D.M Aderibigbe




The melodious speakers turn us to
Music. The officiating Imam dedicated
The baby girl to Allah on a disco dance
Floor – my friend is a father at 26. 26,
The age dad had my sister.

My mother was beating inside my
Father’s heart, when my sister fell
From her womb like a
Leaf from the tree.

My father stole money with ink and
Paper – my sister grew up in a court-room.
She saw ghosts, wearing silk gowns
And wigs.

My grandmother paid for my father’s
Mistake, with loans from her bank – I
Was conceived under his prison
Uniform.
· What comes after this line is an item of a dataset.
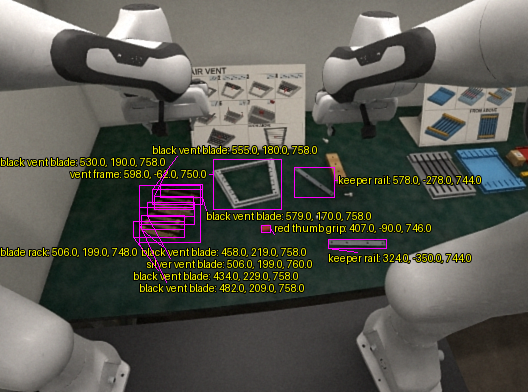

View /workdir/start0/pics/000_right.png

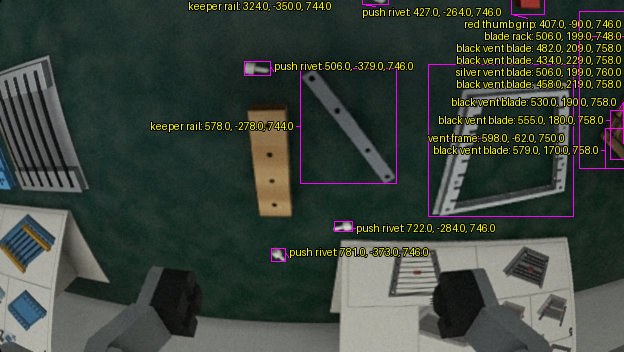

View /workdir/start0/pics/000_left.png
That was the last time he
Stopped being my father.

It was a long time ago – so long that
Dad had forgotten he ever lost his
Virginity to my mother.




Now that the sun has fallen upon the
Plants, like sawdust on a wood-carver,
Feeding their greenness with that
Desirable harshness.

Now that the cocks crow, chickens chirp,
Under roofs of houses,
Lizards lay on fences – seeking to
Crush our favor for breakfast.

Now that songs from speakers have
Taken the street – the revving of
Motorcycles, tricycles and vehicles
Has taken the road.

Now that I have no other place to go,
I’ll go into my grandmother’s fingers,
Wrap myself with her blanket,
Pick a sheet of paper and a pen,

And I’ll rewrite my childhood.
Amputate my father’s hands and
Legs with this ink, like rebels
Viciously chop innocuous civilians –

My childhood will lack nothing
Nothing at all.


D.M ADERIBIGBE is a Nigerian undergraduate, currently studying History and Strategic Studies at the University of Lagos. His work has appeared in Poetry Kanto, Rampike, Word Riot, and the anthology, Kind-of-a-hurricane Press Best of 2012 Anthology – Storm Cycle, among other places. He lives in Lagos.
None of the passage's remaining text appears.